Recent research conducted by Accenture revealed that organizations are losing over $11 trillion because of outdated education and technology in the workplace. And this is seriously impacting the fate of our economic environment.
Read “The Economic Risks of Outdated Education and Technology in the Workplace” for the highlights.
Here’s more about what you can do as a learning and development professional to help mitigate some of the risks stimulated by outdated education and technology in the workplace.
Implement the Appropriate Technologies and Training Programs
Before implementing any type of technology for your organization, you must first:
- Make sure you have employees who can properly implement it and mange it.
- Verify that the technology is necessary for your organization and its goals.
- Ensure you will be able to develop and manage training programs for it on a regular basis.
Monitor Employee Work Performance, Not Tech Performance
Instead of tracking the performance of your technologies, focus on how easy or challenging they make your employees’ jobs. Do they actually help your employees be more efficient and productive, or do your employees take longer to manage and use them?
If your employees aren’t performing as well as they used to long after a technology is implemented, it’s probably doing more harm than good for your organization and its goals.
Continually Analyze What Tech Skills Your Employees Need
As your employees work with and start to rely on various types of technology to automate certain tasks and augment others, make sure you are analyzing what types of skills they need to be most productive alongside such technology.
Do they need to learn more about the major components of a technology, how to use its interface, how to program it to do certain things, or something else?
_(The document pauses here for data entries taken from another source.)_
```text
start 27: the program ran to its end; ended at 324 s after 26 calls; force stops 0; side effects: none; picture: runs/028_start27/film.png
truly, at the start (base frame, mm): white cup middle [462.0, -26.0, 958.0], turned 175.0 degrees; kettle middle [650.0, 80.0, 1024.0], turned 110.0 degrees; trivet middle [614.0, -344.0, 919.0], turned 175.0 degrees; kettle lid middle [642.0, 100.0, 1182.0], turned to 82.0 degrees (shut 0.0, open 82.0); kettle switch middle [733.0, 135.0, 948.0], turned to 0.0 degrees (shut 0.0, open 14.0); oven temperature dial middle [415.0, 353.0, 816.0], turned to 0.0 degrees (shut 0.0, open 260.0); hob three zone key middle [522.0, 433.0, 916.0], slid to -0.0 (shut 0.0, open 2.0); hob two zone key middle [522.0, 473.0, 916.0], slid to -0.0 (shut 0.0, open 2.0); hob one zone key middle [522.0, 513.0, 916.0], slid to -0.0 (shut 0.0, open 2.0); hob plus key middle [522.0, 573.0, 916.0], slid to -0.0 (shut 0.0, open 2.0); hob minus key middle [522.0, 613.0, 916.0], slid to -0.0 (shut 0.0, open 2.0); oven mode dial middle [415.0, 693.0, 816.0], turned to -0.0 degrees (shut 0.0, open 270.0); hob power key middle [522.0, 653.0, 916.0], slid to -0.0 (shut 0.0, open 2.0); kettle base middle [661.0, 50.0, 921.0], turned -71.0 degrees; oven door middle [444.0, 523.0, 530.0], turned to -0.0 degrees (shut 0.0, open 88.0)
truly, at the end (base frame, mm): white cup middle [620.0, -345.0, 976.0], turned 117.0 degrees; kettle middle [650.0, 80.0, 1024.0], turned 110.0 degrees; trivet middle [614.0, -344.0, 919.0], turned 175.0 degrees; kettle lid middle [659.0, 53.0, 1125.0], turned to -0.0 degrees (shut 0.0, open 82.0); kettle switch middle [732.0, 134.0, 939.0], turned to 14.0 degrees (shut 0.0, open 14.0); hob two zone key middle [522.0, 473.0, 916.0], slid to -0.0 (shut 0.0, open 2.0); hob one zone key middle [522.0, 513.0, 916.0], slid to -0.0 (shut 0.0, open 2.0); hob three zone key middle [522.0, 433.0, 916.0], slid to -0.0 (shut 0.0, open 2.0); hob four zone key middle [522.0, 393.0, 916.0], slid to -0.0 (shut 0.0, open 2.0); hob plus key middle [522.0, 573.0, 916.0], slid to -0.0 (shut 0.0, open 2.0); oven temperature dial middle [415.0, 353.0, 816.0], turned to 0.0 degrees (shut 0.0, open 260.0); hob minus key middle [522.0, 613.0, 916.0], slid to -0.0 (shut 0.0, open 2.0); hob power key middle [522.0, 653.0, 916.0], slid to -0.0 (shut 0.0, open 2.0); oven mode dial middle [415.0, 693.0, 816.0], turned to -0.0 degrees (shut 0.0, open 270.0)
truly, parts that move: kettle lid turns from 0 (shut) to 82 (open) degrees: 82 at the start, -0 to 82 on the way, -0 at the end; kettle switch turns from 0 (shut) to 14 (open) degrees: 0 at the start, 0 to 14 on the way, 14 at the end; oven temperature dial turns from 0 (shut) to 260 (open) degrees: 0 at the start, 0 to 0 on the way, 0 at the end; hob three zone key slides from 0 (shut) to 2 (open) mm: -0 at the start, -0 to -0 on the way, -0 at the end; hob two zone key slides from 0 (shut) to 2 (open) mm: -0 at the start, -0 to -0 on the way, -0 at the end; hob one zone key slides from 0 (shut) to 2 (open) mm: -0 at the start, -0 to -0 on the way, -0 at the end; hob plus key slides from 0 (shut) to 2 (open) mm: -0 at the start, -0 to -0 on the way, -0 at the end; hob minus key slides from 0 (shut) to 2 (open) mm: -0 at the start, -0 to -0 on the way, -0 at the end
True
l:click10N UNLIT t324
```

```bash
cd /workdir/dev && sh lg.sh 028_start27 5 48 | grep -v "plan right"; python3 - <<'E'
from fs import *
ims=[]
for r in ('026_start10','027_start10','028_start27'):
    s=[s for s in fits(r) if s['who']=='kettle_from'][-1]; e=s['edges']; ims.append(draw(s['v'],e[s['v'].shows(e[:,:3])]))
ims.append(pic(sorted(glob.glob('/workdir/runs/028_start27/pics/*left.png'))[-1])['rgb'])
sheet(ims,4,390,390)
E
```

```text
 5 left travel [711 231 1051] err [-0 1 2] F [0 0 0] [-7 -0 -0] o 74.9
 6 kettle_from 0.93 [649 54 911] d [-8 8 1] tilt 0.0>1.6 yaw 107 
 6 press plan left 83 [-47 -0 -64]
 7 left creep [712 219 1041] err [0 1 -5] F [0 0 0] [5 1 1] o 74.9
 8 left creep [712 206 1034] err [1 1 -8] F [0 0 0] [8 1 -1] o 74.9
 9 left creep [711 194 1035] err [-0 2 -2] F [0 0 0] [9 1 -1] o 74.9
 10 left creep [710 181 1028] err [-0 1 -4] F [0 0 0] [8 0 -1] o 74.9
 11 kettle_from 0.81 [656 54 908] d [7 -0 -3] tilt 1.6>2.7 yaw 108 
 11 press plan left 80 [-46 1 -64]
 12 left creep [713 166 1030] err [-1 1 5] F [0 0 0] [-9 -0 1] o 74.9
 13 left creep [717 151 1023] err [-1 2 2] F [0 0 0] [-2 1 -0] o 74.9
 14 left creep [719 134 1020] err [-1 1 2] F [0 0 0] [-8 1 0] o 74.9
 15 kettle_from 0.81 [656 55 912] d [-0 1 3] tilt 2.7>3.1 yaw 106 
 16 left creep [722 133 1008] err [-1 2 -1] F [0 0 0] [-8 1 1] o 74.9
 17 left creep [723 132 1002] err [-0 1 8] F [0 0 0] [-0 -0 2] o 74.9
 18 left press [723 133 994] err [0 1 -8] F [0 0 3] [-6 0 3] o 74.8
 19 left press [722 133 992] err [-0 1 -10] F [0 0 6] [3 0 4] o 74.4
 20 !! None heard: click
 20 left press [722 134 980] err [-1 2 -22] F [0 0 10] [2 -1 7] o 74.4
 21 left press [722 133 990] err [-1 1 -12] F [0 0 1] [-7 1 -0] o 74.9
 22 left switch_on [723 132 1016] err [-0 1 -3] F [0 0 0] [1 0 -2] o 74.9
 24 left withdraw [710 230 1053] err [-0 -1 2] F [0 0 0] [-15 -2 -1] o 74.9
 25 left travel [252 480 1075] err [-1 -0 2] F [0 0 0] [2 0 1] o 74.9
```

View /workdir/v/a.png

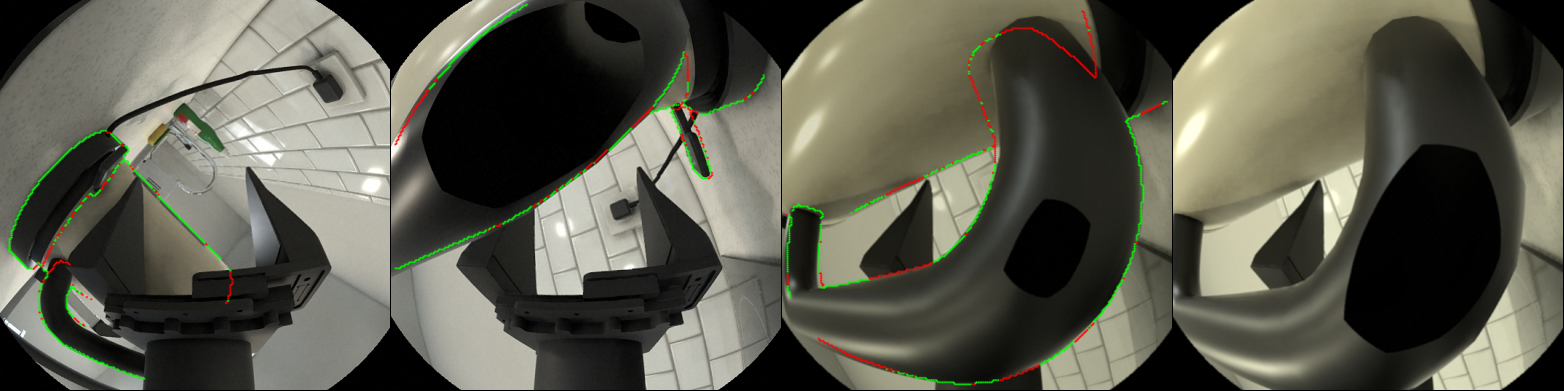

Upskill Your Employees’ Tech Skills on a Rolling Basis
With the average life span of a skill being 5 years or fewer in today’s workforce, it’s imperative that you constantly upskill your employees to ensure they know how to use the technology that they rely on and work with every day.
If you don’t, the technology itself will inevitably lose its value and usefulness for your employees, as well as your entire organization.
Focus on Experiential Learning
Employees need more hands-on learning opportunities with technology before they’re expected to use it every day to complete work tasks. Some technologies just aren’t intuitive to use. And some employees just aren’t as adept at learning how to use certain technologies for their everyday work tasks.
Be sure to offer your employees experiential learning opportunities so that they know how to fully maximize it. And then the overall value and return on investment for such technology will remain high for your entire organization.
Don’t waste money on technology anymore. Keep the best practices listed above in mind, and mitigate the risks of outdated education and technology in your workplace today.